Various & Sundry, part seventy-four
Monday, April 14th, 2008— As a kid, I think I first heard about Rube Goldberg from Mombo, and, although I never investigated his career in detail, he became another piece of supporting evidence with which I built the notion that I could grow up to be a cartoonist. The other day I was talking to a friend and fellow advisory board member at The Salvation Army HQ and learned he’d just attended the Rube Goldberg Machine Contest at Purdue University, where his grandson is an engineering student. Relying on their solid “home court advantage,” the Purdue team kept the prize at home for the third time in the last four years. My cousin Joe’s daughter, Michelle, goes to school at Purdue, but I’ve never asked him about her area of concentration.
— Watchmen is without a doubt the most satisfying “comic book” I’ve encountered since Joan and I discovered the story of “Superman-Red and Superman-Blue” at Pam and Lori’s house back in the 1960s. To call it a comic book will be off-target for those unfamiliar with the Hugo Award winning publication, which TIME Magazine included in its 2005 list of “the 100 best English-language novels from 1923 to the present.” When Brendan found out I’d never seen it, he dropped off a copy during his cross-country road trip. Thanks, NB. You know what I like.

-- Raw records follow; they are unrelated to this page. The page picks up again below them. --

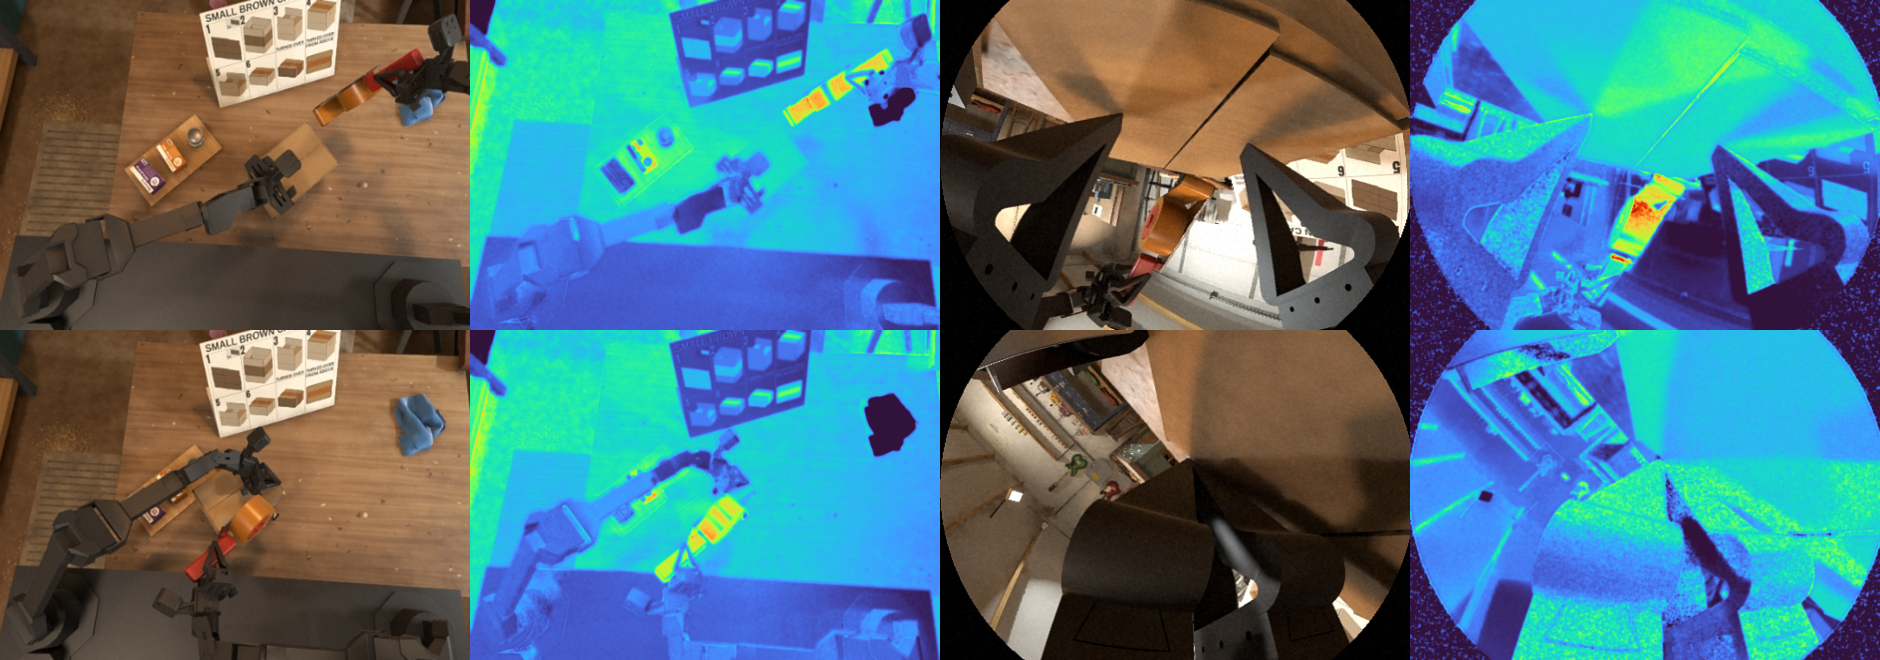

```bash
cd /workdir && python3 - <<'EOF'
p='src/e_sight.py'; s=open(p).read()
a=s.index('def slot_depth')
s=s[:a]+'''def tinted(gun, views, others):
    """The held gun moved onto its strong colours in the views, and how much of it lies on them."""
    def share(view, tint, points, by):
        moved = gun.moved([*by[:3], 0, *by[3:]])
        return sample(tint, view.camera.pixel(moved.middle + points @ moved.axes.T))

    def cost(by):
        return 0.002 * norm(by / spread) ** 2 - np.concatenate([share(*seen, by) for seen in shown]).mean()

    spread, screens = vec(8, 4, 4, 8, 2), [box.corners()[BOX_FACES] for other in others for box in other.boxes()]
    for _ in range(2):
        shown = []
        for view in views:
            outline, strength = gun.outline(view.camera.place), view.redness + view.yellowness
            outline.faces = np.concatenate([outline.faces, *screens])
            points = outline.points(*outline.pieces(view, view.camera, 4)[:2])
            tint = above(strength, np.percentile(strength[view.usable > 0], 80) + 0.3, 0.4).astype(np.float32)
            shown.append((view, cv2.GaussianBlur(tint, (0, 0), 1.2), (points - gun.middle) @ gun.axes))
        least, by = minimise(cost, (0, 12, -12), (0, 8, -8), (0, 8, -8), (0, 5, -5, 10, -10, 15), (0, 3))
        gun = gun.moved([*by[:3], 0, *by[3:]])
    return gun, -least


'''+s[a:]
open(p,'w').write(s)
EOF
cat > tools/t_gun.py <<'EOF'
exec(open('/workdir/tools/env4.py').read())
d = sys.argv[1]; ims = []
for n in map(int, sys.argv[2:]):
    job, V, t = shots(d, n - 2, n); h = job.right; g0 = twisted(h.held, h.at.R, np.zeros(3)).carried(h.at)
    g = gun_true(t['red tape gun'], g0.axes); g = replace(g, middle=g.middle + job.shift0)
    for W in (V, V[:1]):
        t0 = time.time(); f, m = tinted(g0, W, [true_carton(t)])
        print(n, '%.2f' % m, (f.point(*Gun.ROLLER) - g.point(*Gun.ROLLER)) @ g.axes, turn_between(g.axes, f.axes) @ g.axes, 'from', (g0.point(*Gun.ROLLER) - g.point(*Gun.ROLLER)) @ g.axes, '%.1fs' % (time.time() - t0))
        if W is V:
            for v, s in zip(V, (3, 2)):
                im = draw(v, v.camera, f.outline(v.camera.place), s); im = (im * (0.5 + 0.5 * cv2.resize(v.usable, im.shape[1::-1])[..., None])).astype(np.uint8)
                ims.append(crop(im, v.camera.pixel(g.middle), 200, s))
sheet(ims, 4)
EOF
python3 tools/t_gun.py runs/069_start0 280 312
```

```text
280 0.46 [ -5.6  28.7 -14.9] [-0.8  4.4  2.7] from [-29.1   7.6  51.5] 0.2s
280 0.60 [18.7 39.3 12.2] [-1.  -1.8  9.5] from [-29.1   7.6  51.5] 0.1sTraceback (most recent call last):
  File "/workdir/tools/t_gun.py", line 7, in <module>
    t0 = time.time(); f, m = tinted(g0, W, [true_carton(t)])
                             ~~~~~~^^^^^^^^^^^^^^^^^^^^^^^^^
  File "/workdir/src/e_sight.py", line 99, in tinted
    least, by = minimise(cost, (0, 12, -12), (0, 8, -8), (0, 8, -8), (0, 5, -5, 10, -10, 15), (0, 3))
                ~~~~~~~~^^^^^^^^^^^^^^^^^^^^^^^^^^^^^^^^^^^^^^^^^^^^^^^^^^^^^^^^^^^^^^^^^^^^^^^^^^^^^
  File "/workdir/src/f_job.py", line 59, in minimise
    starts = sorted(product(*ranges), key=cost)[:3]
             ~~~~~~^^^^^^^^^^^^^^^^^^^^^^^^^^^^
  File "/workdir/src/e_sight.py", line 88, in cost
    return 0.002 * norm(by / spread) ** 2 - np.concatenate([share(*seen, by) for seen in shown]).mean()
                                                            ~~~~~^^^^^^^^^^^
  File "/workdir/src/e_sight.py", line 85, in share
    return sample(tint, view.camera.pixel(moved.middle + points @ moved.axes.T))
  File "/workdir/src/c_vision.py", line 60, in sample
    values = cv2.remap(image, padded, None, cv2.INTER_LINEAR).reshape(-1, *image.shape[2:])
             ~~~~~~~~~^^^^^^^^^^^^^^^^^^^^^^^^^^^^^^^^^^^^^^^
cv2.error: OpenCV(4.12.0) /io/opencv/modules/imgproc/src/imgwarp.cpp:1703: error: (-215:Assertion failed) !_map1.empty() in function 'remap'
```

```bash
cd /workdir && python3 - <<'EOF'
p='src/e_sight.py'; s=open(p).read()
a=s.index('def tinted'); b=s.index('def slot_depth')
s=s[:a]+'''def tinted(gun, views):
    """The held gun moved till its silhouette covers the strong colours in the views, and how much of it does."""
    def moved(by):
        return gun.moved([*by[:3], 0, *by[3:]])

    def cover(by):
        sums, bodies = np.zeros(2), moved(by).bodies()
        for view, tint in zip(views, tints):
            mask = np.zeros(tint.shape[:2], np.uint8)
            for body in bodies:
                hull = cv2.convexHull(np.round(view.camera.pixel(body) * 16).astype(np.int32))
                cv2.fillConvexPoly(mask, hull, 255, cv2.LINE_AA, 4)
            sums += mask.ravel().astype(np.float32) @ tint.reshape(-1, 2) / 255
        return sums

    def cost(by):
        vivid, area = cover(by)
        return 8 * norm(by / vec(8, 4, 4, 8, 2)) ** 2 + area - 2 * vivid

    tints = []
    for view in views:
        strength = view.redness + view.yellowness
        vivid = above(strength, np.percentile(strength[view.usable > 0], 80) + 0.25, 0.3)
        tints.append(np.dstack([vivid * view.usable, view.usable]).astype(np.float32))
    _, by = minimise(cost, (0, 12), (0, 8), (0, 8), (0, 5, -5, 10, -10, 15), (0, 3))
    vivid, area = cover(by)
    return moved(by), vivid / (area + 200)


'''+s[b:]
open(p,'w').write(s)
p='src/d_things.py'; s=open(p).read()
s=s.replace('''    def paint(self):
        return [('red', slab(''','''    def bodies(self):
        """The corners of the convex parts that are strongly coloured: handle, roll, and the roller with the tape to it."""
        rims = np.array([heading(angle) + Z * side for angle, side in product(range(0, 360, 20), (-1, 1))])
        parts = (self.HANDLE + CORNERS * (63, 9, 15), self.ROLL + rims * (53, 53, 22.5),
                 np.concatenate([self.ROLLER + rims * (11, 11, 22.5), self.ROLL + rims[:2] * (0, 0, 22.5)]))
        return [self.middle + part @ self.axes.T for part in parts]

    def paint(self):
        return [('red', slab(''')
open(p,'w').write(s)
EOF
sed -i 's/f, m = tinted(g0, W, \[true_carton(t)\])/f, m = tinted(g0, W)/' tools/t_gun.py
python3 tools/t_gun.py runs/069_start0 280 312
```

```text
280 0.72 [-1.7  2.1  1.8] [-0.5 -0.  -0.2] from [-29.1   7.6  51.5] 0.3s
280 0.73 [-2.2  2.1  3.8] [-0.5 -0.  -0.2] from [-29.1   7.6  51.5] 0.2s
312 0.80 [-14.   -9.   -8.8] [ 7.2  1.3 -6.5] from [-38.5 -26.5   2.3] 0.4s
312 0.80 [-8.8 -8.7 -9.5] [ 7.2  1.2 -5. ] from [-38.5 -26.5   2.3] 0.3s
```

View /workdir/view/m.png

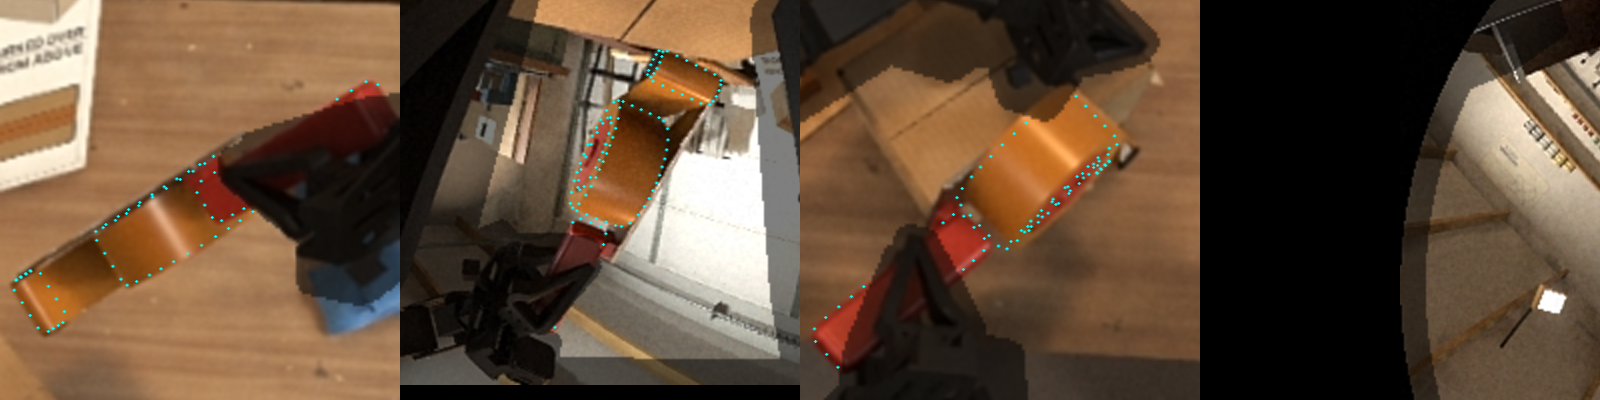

— In less than a month, my level of inner peace, tenuous at best in this stage of life, was shaken twice. First I learned about my Godfather’s death in Ohio, which brought a deep sense of personal loss. I looked over some of his characteristic letters about dogs and gardening and things, traveling north with Dana to represent my Clan at a family service in St. Marys. Then came the aftershock news of Charlton Heston’s demise, a different kind of sadness, having of my own volition attached my spirit to his particular brand of patriotism many years ago. I took comfort in reading again the short letter he sent me around the time of his last public announcement. It was a personal note of appreciation for my having mailed him, over a period of years, a series of handmade birthday greetings. Greater consolation came in a message from my own Godson about my Uncle Don, and the statements Nic and his brother Seth made at Facebook about their regard for Mr. Heston, including recollections of meeting him with some of us who attended his book signing in Lexington. It was heartening to know that men of the next generation will value his enduring contribution to safeguarding the array of civil liberties we enjoy as Americans. Two resolutions honoring Mr. Heston—H.Res. 1091 by Congressman Don Young (R-AK), and S.Res. 512 by Senator Jim DeMint (R-SC)—were introduced this week in the two houses of Congress.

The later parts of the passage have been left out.